FOR IMMEDIATE RELEASE

Jeffrey P. Lane, SRP, (602) 236-2500
July 5, 2017

Fish Employed to Combat Mosquitos, Viruses

SRP Again Releasing Tiny Gambusia Affinis Fish into Canals, Laterals in Valley

Editors/Producers: The final stocking of the mosquito fish is scheduled for Thursday from 10 a.m. to 1 p.m. in the Arizona and Crosscut canals in Scottsdale and Tempe. Call Jeff Lane at (602) 818-5187 for exact locations.

Media resources

Image of SRP staff in yellow safety vest releasing mosquito fish into a canal.

Additional resources:

Monsoon season has arrived, perhaps finally providing some relief from June’s extreme heat.

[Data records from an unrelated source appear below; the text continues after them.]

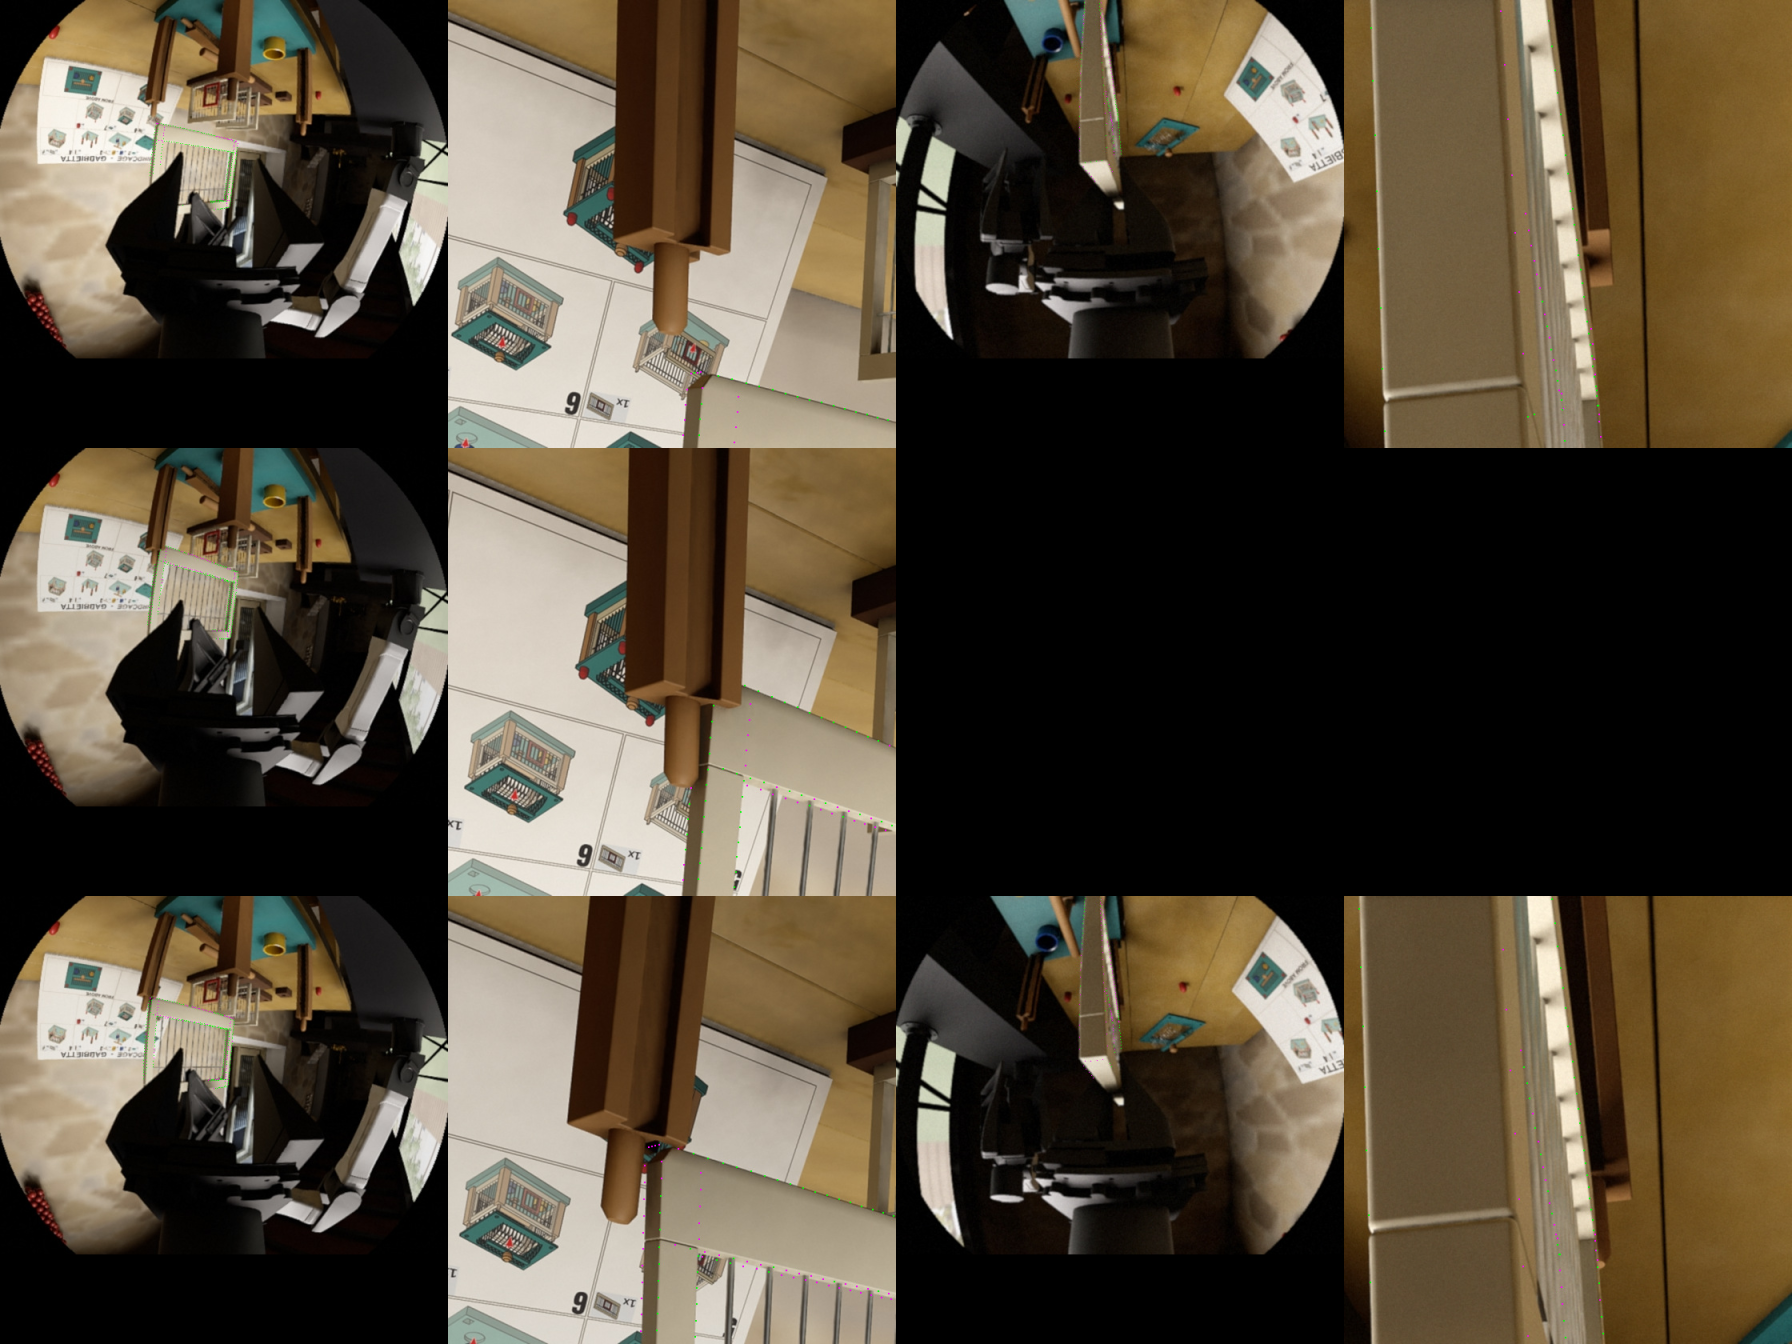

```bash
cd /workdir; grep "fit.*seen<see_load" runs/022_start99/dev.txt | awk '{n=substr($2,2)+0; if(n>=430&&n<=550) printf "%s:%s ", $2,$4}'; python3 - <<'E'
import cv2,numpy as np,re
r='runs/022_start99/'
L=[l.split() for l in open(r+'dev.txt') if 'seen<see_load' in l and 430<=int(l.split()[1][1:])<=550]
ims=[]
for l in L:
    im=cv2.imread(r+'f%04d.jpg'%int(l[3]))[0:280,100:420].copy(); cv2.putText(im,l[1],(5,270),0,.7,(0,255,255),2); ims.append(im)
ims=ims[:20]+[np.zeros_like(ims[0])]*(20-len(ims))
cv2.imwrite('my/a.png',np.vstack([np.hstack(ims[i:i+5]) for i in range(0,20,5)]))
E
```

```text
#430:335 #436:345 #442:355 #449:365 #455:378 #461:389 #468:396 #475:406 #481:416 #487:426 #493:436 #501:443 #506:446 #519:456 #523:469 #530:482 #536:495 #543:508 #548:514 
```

But with the more humid weather also comes standing water and mosquitos, a combination that can also bring transmitters of diseases such as the West Nile and Zika viruses.

Salt River Project has been doing its part since 2004 to help combat the spread of mosquito-borne diseases by stocking its 131 miles of canals in the Valley with Gambusia affinis fish – about 200,000 each year have been eating mosquito and thriving on larvae during the 13-year-old program.

SRP, which also employs white amur fish in its canals to reduce the need for herbicides to control aquatic weeds, this week will be wrapping up its annual stocking for the year when bags of tiny mosquito fish will be released into canals and laterals. The expectation is that these fish will eventually make their way into culverts and ditches where standing water is more likely to occur.

Brian Moorhead, a senior scientist/engineer in SRP’s Groundwater division who heads up the stocking program, said SRP’s canals are not conducive to mosquito reproduction because the water is constantly moving.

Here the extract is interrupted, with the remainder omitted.